In the oral qualifying examination, the student should:

  • demonstrate competency with fundamentals in the areas that required remedial action as a result of the  preliminary examination
  • demonstrate in-depth knowledge of subject matter related to the dissertation project, and
  • present a written proposal containing a reasonable research plan and some demonstration of original work in the area of the dissertation to the Ph.D. committee two weeks prior to the examination.

The formal request for appointment to the qualifying examination committee must be received by the Graduate School at least two weeks prior to the date of the examination. Forms for this request are available in the program office.

Final Public Oral Examination

The final public oral examination is an oral defense of the student's thesis presented before the Ph.D. committee and the public in accordance with the Graduate School requirements. The student must pass the oral and the dissertation must be approved by the committee. These two requirements do not have to be concurrent. The student can take the oral examination a maximum of two times. The dissertation is considered approved once it has been signed by all committee members.

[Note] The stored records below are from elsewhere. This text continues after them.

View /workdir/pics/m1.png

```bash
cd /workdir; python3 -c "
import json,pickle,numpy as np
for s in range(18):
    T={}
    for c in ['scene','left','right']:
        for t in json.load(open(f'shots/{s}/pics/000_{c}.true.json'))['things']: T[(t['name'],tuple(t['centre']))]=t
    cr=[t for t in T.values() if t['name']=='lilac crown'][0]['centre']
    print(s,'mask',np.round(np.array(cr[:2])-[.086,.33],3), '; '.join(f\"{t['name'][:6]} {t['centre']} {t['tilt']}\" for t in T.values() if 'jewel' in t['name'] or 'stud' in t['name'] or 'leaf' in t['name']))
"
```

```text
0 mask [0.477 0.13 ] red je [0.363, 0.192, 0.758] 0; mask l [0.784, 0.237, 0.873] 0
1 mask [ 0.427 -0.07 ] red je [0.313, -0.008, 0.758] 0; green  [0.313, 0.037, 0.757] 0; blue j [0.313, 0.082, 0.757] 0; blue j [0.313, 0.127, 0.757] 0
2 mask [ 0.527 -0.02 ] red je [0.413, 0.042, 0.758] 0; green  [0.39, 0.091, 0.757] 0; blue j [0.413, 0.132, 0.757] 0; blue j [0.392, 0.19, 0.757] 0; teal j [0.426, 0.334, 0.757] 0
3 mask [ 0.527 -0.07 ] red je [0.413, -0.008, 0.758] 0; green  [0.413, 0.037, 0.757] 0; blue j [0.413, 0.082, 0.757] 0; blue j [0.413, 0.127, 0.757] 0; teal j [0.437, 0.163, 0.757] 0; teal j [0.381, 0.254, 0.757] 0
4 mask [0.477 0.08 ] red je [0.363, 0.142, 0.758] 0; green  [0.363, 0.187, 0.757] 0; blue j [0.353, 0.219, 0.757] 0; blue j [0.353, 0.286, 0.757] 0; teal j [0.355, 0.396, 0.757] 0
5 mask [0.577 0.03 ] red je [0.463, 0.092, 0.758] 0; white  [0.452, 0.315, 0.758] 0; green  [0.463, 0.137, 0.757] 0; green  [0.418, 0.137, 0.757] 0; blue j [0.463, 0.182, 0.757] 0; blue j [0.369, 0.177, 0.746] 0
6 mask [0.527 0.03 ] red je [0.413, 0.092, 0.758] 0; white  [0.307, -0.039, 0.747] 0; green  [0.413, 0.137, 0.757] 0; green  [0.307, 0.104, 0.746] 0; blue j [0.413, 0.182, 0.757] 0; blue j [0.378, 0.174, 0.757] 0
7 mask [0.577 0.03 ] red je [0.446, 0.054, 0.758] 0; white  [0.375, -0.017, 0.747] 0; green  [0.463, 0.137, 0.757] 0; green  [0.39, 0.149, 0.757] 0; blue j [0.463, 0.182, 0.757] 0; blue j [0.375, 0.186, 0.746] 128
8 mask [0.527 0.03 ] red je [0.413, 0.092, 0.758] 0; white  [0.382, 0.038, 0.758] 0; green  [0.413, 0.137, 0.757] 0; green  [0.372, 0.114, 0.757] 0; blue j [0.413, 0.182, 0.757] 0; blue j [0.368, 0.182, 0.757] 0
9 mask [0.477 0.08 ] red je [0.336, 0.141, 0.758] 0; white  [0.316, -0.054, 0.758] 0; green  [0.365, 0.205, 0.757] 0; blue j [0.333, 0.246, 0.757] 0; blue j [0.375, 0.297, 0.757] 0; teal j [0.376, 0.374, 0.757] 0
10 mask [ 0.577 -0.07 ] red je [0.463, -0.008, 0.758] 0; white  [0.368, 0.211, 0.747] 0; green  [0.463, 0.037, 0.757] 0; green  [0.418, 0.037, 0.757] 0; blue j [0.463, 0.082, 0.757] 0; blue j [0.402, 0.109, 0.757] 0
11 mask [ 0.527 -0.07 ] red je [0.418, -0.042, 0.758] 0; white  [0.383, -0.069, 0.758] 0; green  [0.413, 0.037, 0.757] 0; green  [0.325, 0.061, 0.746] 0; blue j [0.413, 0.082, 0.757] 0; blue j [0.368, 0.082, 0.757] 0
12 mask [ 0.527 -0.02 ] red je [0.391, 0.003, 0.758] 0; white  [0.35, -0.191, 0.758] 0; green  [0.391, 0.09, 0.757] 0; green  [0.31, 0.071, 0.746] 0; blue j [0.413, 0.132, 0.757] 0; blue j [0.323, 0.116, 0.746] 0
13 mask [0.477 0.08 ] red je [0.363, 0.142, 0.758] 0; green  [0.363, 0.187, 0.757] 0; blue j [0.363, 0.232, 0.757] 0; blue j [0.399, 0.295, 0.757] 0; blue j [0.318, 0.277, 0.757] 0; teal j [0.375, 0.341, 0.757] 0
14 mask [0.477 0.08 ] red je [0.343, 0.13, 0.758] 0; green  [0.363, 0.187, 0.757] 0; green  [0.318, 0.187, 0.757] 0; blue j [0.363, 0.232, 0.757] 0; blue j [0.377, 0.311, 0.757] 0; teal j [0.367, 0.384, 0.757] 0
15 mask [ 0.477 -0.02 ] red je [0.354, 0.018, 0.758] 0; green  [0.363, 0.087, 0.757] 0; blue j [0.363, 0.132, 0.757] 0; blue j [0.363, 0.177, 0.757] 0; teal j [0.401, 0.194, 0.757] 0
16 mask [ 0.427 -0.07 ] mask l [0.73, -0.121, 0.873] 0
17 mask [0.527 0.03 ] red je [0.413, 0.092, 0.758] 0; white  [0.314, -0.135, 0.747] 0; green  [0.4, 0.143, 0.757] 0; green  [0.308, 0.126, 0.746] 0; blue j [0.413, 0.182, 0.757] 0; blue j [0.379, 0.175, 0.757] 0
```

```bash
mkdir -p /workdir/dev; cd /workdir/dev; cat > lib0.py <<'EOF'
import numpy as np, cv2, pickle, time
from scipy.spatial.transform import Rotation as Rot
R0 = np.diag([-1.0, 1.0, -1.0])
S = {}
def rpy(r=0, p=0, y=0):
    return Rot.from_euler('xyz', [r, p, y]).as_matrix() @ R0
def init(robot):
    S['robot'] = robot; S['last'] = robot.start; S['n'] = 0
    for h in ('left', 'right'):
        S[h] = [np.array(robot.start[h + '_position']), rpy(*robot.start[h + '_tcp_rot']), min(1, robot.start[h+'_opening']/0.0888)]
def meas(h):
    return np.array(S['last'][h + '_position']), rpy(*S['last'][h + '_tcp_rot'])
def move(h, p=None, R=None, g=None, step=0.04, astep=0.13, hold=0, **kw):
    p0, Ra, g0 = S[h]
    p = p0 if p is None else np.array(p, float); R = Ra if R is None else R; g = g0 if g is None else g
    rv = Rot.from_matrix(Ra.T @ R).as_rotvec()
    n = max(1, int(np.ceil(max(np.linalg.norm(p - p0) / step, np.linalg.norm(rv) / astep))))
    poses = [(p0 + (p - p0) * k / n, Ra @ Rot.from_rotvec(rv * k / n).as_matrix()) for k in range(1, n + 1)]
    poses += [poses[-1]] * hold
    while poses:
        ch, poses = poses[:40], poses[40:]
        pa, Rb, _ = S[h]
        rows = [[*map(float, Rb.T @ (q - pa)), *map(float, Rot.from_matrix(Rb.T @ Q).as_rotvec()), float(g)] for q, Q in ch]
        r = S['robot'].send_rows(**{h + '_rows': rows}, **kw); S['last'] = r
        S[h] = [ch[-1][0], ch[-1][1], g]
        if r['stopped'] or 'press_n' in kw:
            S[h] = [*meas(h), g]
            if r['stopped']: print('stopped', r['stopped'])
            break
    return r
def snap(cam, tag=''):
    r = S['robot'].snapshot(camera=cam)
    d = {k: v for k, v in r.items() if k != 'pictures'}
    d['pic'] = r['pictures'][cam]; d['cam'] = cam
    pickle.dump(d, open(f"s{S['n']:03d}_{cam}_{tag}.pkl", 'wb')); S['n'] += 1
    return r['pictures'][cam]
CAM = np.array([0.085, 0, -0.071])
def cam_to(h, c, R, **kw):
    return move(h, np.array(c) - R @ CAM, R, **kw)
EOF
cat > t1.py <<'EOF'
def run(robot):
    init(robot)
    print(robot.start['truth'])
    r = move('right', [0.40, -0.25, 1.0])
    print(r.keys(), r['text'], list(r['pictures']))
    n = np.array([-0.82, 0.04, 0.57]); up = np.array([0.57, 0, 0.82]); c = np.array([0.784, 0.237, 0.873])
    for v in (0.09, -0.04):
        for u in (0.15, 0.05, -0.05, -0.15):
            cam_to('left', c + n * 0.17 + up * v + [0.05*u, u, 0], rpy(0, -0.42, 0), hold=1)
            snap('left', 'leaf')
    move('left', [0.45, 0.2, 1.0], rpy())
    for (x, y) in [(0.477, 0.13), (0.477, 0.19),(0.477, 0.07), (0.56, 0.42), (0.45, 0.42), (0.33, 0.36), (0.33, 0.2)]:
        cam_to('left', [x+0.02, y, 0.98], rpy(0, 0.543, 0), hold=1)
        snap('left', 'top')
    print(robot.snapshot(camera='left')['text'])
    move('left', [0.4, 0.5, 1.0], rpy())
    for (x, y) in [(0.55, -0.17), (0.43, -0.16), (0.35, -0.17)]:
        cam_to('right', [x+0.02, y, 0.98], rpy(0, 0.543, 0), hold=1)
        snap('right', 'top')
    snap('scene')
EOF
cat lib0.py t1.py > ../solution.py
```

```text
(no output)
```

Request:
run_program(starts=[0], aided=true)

In general, the final oral examination will be conducted in two parts. The first part consists of a public presentation of the thesis followed by questions from the gallery. The second part will be in the form of a question period attended by the Ph.D. committee and invited faculty only.

The student shall submit, not later than two weeks before the end of the final exam period of the term in which the student expects to graduate, two approved copies of the thesis to the Graduate School office, one to the program office and one to each of the thesis advisers. Approval requires at least five signatures on the thesis title page of members of the Ph.D. committee. The candidate shall also furnish an abstract of the thesis, not to exceed 250 words in length, to the Graduate School office.